Rev. Assakus paused for a moment and noticed he was standing. He sat back down in his chair and finished his thought, “Jesus said, ‘This is my body and this is my blood.’ If that isn’t enough for you then there’s not a spiritual buffet that will satisfy your appetite. But if you feel fed watching a TV preacher and reading his 7-step, pop-up book, by all means, pass the bag of chips around, get yourself some Coke-Cola and peanuts. Gorge yourself with spirituality’s hip-hop, gameshow, pop culture. You can score each sermon like they do on those singing and dancing shows.”

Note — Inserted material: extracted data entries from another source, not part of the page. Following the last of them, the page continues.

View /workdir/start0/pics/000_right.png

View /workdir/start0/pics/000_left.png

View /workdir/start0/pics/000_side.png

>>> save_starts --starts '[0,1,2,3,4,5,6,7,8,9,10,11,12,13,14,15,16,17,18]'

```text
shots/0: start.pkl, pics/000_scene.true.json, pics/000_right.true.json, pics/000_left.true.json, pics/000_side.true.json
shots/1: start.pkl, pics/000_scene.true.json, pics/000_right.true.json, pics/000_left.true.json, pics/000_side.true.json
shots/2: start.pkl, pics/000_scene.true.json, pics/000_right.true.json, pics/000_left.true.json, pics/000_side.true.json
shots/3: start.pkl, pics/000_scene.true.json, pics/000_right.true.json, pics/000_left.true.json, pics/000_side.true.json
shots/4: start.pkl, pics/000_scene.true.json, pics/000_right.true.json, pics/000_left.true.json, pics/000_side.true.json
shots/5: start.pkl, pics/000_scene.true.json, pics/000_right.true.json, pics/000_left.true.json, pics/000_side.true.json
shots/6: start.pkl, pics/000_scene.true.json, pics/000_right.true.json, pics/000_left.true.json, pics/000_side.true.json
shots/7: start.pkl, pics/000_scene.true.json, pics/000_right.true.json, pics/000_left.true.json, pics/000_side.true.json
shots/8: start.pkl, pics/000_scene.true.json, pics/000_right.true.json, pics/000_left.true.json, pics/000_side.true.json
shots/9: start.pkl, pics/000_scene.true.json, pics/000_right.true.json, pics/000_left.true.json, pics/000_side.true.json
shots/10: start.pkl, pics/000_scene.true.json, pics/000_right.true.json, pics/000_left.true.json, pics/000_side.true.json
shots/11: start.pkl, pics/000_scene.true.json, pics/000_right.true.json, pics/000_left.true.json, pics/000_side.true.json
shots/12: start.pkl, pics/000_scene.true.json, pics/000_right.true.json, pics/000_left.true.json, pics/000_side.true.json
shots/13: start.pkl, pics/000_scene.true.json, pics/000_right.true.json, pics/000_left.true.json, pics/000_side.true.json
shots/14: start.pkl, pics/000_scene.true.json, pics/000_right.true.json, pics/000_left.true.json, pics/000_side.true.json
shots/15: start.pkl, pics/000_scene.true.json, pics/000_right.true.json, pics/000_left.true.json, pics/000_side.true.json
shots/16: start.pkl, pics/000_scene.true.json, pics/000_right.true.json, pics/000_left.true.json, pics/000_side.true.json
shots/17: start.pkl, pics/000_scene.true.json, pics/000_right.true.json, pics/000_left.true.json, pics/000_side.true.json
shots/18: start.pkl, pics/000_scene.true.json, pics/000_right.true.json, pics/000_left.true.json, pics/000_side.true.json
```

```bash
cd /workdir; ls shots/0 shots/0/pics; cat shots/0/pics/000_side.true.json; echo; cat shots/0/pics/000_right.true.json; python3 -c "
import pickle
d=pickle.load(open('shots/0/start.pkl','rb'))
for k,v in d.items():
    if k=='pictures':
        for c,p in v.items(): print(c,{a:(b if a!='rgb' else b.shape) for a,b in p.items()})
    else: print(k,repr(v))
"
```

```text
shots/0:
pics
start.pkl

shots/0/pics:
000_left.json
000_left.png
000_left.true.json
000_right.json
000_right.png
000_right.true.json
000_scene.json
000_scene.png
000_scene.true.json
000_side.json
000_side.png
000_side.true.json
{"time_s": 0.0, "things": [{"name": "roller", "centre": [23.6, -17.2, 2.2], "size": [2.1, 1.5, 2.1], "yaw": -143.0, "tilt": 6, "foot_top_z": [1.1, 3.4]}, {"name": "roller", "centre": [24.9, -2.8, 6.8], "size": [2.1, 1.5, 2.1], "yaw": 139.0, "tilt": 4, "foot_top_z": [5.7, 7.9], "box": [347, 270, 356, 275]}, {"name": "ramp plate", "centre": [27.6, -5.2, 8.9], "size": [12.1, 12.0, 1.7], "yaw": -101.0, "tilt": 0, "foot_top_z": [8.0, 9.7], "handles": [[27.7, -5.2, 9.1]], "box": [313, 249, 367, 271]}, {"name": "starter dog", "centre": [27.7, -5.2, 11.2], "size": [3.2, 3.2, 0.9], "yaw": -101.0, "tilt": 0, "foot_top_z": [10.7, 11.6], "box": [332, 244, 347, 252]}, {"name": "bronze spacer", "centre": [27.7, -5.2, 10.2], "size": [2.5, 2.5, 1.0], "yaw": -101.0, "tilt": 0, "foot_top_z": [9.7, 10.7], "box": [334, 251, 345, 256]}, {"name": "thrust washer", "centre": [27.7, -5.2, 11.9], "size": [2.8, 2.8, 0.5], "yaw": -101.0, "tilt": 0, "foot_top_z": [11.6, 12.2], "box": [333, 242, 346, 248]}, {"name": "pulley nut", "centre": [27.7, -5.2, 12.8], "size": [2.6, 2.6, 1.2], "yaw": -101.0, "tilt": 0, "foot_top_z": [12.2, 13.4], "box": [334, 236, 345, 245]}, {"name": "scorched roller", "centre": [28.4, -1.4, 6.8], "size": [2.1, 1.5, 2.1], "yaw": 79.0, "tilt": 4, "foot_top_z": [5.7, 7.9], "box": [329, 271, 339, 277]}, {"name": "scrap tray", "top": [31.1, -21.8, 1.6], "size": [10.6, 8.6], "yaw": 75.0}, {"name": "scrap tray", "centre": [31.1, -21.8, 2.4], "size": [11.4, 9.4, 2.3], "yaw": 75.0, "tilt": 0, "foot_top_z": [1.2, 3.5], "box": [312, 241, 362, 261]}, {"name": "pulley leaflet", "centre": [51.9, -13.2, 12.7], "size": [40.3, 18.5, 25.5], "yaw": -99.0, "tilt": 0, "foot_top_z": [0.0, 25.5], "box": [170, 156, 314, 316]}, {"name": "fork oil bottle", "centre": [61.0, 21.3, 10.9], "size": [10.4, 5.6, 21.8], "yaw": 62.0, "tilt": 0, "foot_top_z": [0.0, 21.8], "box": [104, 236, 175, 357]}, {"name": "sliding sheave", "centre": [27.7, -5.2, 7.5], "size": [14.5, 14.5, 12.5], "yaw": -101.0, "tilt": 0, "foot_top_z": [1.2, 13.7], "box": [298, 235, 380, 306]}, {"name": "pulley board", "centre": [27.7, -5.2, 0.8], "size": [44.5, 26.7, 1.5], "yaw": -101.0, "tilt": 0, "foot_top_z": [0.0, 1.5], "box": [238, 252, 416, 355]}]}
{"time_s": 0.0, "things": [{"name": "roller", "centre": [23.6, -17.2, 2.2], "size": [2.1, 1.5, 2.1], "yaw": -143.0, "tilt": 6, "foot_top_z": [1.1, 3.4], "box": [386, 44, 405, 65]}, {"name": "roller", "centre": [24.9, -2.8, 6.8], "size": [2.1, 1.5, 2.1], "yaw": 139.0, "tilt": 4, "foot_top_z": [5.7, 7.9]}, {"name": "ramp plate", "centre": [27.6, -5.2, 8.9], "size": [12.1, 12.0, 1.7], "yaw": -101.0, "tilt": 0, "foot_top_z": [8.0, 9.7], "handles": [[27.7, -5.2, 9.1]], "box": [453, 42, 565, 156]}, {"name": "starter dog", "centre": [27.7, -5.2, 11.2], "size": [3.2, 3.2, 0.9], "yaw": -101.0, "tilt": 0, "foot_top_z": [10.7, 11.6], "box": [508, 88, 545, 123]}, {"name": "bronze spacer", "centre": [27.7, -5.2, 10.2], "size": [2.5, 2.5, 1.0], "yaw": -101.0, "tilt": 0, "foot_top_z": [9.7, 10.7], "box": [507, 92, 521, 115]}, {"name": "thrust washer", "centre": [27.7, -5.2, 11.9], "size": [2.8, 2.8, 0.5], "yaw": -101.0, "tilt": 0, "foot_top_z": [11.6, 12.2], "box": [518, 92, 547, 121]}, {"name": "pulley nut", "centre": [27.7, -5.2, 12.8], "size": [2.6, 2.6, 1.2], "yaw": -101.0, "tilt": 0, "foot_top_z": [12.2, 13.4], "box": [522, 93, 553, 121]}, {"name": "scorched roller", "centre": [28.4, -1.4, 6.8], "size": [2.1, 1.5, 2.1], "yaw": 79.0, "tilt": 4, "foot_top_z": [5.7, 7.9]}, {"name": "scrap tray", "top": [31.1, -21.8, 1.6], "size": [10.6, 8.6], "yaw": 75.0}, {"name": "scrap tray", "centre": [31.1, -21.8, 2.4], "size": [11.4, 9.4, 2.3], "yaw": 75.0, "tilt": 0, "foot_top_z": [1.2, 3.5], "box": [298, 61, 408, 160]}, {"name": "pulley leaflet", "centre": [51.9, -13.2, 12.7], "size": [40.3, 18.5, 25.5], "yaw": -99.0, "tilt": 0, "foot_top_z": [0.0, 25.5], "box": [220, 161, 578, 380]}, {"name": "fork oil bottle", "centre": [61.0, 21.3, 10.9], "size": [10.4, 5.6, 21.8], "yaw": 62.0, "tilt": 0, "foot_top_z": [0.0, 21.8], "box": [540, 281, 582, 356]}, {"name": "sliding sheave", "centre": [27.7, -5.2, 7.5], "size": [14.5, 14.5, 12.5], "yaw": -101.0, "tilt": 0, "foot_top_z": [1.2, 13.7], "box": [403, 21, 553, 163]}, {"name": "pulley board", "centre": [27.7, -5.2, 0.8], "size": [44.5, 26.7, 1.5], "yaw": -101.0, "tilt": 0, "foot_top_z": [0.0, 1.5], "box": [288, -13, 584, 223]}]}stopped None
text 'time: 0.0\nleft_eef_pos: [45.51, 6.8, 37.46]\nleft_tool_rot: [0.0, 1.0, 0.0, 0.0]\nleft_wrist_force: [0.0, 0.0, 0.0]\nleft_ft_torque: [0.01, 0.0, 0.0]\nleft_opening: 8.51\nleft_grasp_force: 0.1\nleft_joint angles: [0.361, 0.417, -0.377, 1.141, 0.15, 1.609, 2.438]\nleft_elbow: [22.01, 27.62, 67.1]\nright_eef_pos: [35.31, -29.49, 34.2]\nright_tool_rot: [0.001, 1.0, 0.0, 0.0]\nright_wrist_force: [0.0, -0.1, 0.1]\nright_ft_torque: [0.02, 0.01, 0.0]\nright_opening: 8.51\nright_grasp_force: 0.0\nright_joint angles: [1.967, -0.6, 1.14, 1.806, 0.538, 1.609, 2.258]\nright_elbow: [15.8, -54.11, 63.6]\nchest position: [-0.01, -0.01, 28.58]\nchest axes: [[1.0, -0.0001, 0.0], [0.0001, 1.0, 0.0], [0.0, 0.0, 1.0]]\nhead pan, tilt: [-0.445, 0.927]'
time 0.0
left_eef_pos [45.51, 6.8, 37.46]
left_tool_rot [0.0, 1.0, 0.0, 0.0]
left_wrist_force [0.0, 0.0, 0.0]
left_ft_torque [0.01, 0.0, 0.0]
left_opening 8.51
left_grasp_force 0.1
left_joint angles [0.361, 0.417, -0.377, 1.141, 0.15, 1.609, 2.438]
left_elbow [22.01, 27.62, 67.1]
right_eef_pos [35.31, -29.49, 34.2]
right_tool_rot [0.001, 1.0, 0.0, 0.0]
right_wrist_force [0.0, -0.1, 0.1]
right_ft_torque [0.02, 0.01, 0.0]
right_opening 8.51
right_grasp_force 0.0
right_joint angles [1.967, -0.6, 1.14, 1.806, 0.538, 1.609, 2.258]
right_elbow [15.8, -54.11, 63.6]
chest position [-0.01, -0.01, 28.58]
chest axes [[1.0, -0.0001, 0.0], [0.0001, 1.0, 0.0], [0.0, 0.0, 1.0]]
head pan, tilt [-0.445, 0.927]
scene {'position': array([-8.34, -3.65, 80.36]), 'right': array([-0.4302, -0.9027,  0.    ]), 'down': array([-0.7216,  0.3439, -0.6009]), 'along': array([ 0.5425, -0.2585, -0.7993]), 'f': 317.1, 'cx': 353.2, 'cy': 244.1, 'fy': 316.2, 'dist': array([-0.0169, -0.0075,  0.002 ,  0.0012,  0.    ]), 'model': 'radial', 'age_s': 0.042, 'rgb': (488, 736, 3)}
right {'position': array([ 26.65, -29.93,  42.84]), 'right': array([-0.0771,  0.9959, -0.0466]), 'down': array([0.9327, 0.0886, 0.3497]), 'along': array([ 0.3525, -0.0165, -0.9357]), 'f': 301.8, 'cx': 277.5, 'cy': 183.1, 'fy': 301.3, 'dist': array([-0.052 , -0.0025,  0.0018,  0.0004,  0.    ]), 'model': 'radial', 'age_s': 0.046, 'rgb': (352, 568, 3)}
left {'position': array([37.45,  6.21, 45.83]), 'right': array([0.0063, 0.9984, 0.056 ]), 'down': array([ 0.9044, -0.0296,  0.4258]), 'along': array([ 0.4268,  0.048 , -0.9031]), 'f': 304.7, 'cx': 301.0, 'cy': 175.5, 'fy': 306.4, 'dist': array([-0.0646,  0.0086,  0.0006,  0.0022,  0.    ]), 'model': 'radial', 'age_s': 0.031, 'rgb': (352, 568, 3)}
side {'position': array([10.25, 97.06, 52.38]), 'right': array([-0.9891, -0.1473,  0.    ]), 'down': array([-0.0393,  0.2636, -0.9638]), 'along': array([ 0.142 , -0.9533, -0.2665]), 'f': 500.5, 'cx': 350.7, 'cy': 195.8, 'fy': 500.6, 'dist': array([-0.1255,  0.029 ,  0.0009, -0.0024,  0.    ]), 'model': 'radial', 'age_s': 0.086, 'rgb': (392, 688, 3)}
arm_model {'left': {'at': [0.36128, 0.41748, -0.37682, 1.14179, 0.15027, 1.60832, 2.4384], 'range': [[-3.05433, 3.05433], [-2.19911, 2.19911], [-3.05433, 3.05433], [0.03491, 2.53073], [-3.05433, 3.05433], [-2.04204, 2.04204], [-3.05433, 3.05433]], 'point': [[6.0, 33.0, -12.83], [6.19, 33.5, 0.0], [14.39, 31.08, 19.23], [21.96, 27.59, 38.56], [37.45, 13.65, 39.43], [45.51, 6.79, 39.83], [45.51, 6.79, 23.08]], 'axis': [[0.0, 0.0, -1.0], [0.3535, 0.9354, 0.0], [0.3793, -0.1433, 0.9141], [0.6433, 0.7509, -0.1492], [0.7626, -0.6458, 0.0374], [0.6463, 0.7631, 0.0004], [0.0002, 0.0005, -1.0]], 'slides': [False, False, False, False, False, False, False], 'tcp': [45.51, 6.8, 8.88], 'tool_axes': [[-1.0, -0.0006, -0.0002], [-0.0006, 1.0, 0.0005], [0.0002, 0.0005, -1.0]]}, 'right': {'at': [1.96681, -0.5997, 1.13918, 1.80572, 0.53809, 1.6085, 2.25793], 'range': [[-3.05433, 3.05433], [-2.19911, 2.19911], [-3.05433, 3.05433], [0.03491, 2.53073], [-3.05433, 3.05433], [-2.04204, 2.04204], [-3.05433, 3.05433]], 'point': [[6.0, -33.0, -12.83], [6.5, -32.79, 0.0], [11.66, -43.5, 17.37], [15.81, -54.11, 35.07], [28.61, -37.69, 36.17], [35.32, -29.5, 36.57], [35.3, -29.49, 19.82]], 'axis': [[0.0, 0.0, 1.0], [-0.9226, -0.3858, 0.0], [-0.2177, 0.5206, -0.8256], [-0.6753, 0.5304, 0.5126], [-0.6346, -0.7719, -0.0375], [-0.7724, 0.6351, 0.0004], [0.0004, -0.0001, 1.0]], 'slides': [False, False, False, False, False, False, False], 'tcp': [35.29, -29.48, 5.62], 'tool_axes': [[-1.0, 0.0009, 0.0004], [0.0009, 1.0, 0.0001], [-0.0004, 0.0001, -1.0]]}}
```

Mabel and Maude said together, “Have you ever?” and covered their chests with their hands.
William Blight looked at the pastor with a flash of disgust, and said, “We’ll debate this at the next administrative board meeting, Reverend.”
The pastor’s study shook with the slamming of the door, and the calm and quiet that followed became a sort of paradise Rev. Assakus never had to leave.
I retreated from the seagulls, and having no more bread, they didn’t follow me. I drove along the waterfront looking for more birds when I found a stack of pelicans huddled around some boats. I parked the car, attached my telephoto lens, and slowly crept up on the pelicans. Much to my surprise, the pelicans were just like the seagulls who were completely indifferent or a little put out by my arrival. But, also like the seagulls, they weren’t shy and made no effort to fly away.
I rounded the corner of a building and discovered why the pelicans were so comfortable. A man, half-clad in a bright, yellow slicker, filleted a grouper and tossed the skeletal remains in the water behind him. The pelicans plunged from the pylons jabbing the water and each other fighting over the fish’s remains. And then another fish was tossed and another fight commenced. This went on and on, so long that I felt I had outstayed my welcome and drove away.
I was so excited to have pictures of actual hungry pelicans. But then it occurred to me that these pelicans were really no different than the lazy seagulls by the waterfront. They are lazy, hand-me-out birds who could be out hunting for a living but have instead chosen to work the system and live off the charity of others. Now, I know. I know. I’m being judgmental. God only knows what personal travesties have befallen each seagull and pelican that have so crippled their hunting prowess and bird-esteem that they avail themselves to benevolence rather than toil. But The Hungry Pelican (the blog you are reading – if this can be called a blog at all) isn’t about these kinds of hungry pelicans.
Hand-me-out spirituality is lazy. It fails to move because it lives in a pretend world. It is junk food spirituality.
The Hungry Pelican is about the bird whose young are so hungry it will pierce its own breast with its beak to feed its young on blood. Real spiritual nourishment involves the admission of pain, digging, self-penetrating agony. Spirituality is about work, relentless self-investigation, revealing your brokenness to the world. And we do this not in the hopes of some anesthetizing placebo, but for the real presence of Christ who shares our pain and hurt; the Christ who allowed his breast to be jabbed that we might be fed. The Christ who doesn’t so much fix us as much as he is broken with us.
“This is my body,” Christ says to us.
And we can respond by saying, “This is my body, too.”